New Yorkers for Constitutional Freedoms
- Founded: 1983
- Type: 501(c)(4) non-profit
- Focus: Christian conservative political advocacy
- Location: Spencerport, New York;
- Region served: New York
- Key people: Jason J. McGuire (Executive Director)
- Website: NYFamilyAction.org

= New Yorkers for Constitutional Freedoms =

Political advocacy group in New York

New Yorkers for Constitutional Freedoms (NYCF) is a non-profit Christian conservative political advocacy group in the state of New York. In March 2024, the organization became known as New York Families Action.

==History==
New Yorkers for Constitutional Freedoms was founded in 1983. NYCF's educational arm, New Yorker's Family Research Foundation, was formed in 1990. NYCF is a conservative statewide advocacy organization of evangelical Christians.

NYCF vocally opposed the passage of the Marriage Equality Act in 2011. After the Act was passed, NYCF set up a "Courage Fund" to "assist courageous municipal clerks and other people of conscience in New York State who oppose same-sex 'marriage' from harassment, denial of rightful promotion, or unfair termination for invoking New York State law protecting their sincerely-held religious beliefs". After Barker town clerk Laura Fotusky resigned rather than be forced to sign same-sex marriage licenses, NYCF pledged to match the $25,000 salary she gave up in resigning.
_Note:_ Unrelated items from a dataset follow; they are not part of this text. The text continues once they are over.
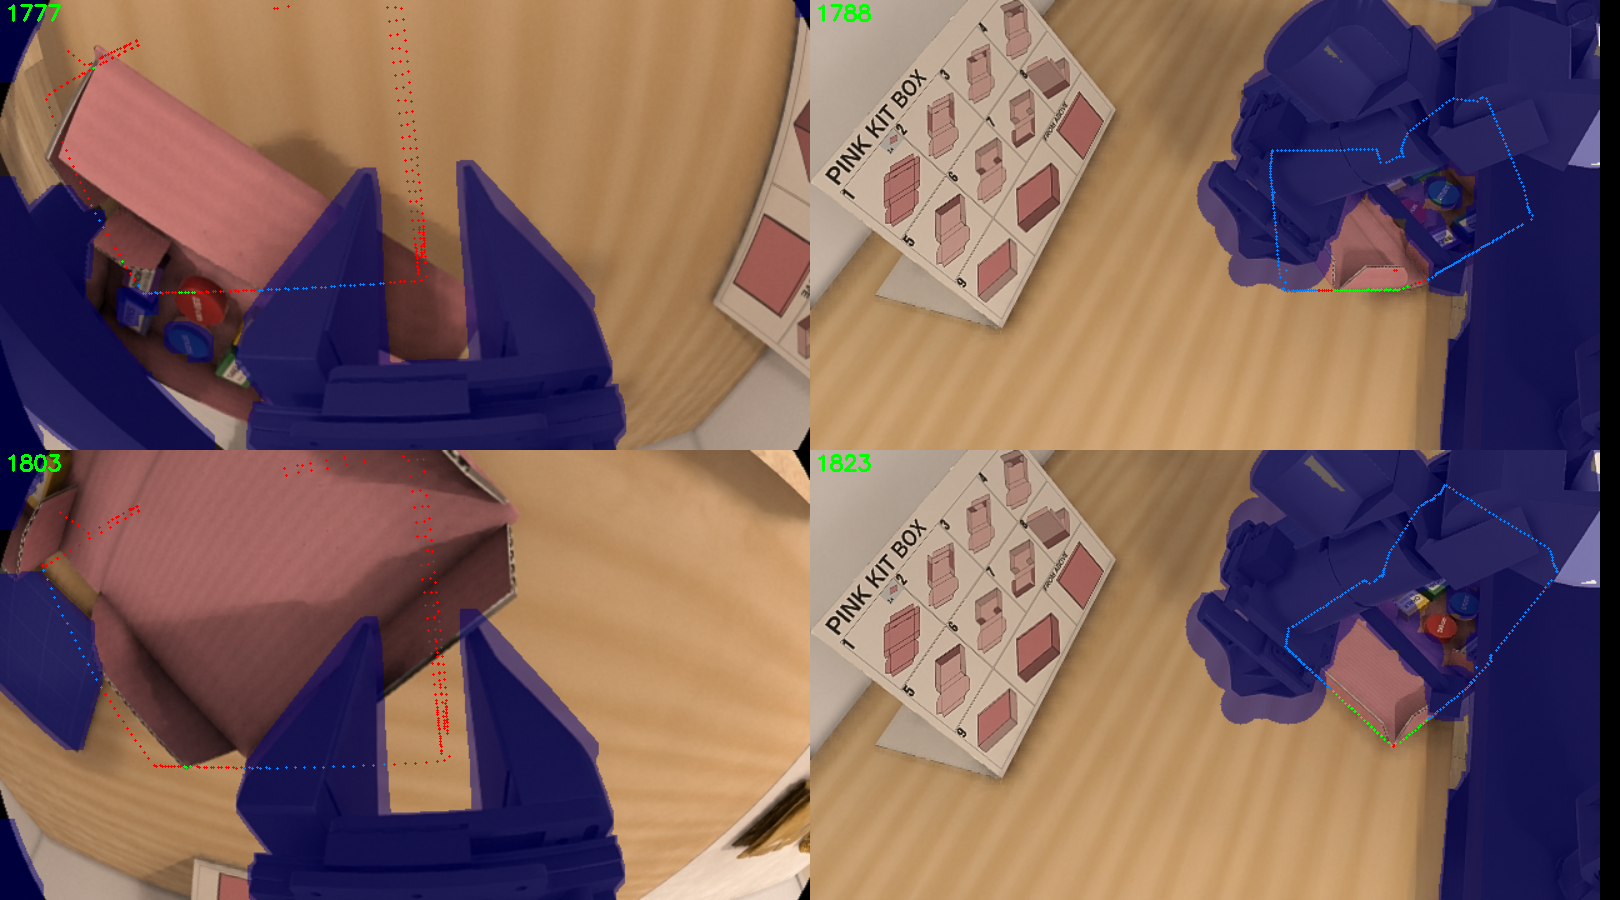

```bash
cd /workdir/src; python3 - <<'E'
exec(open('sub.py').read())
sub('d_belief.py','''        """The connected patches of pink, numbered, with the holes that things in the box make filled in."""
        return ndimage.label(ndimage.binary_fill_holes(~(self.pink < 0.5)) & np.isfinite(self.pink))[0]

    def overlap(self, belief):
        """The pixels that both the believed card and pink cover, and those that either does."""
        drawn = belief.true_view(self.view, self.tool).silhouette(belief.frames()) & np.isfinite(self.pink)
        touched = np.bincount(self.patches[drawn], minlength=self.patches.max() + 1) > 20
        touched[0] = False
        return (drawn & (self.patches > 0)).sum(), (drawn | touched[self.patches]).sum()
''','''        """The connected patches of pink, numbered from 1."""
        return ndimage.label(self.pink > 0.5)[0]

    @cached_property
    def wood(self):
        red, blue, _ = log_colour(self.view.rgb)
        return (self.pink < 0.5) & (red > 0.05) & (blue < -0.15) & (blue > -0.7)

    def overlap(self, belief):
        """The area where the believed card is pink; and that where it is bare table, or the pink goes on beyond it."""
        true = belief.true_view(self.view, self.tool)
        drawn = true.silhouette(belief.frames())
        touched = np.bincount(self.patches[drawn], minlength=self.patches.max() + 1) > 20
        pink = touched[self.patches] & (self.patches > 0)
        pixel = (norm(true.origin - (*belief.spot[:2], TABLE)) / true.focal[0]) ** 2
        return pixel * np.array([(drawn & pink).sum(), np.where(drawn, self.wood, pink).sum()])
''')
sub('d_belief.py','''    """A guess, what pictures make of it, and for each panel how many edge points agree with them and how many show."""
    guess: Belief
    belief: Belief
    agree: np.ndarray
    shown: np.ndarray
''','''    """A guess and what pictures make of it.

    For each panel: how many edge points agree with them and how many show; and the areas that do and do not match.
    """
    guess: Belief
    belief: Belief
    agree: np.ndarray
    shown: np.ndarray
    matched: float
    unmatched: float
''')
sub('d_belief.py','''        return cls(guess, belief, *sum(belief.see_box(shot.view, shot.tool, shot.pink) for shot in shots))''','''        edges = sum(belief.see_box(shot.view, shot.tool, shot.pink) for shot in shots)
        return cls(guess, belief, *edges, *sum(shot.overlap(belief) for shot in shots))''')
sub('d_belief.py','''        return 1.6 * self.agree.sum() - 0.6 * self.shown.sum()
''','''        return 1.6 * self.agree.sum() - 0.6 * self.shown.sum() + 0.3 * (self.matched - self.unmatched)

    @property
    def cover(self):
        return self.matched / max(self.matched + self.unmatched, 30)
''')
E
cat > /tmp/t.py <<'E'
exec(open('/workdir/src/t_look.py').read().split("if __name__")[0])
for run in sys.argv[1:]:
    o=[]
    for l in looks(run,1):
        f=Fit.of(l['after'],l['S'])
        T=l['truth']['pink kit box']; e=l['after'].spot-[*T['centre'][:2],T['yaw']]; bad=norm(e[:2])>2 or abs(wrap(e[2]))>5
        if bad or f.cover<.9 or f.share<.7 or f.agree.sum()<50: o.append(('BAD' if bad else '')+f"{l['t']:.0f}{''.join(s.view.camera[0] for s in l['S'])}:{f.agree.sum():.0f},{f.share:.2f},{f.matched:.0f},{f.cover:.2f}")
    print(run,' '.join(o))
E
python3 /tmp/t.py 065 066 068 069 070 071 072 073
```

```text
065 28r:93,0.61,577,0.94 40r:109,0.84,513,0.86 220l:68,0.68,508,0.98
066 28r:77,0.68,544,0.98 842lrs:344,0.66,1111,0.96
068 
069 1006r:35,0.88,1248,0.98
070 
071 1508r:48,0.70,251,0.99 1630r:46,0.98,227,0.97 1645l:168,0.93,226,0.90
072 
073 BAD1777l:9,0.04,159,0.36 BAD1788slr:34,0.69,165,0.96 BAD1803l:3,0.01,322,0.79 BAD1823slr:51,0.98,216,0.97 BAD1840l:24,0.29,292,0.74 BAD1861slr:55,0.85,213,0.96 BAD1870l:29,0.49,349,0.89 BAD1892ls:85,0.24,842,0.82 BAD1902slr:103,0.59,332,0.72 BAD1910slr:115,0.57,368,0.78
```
On July 25, 2011, NYCF filed a lawsuit seeking to enjoin the enforcement of the Marriage Equality Act; the suit alleged violations of the law in the process by which the bill was passed. On November 18, 2011, Acting Supreme Court Justice Robert B. Wiggins allowed the plaintiffs' claims under the Open Meetings Law, but dismissed other portions of the case. On July 6, 2012, a five-judge panel of the Appellate Division ruled unanimously that no violation of the Open Meetings Law had occurred and dismissed the suit. The New York Court of Appeals, the state's highest court, declined to hear an appeal.

In March 2015, former U.S. Sen. Rick Santorum spoke at a NYCF lobby day in Albany.

NYCF opposed the passage of a 2019 abortion rights law known as the Reproductive Health Act, lobbying against the legislation for 12 years. The organization is also notable for its opposition to the Gender Expression Non-Discrimination Act and to assisted suicide.

During the COVID-19 pandemic, NYCF pushed back against pandemic restrictions on religious gatherings and urged Gov. Andrew Cuomo to reopen the New York State Capitol to public access.

In October 2022, NYCF and 25 churches filed a lawsuit alleging that the Concealed Carry Improvement Act, a New York gun control law, unconstitutionally deprived New Yorkers of the right to defend themselves while attending church services.

In March 2024, the organization became known as New York Families Action.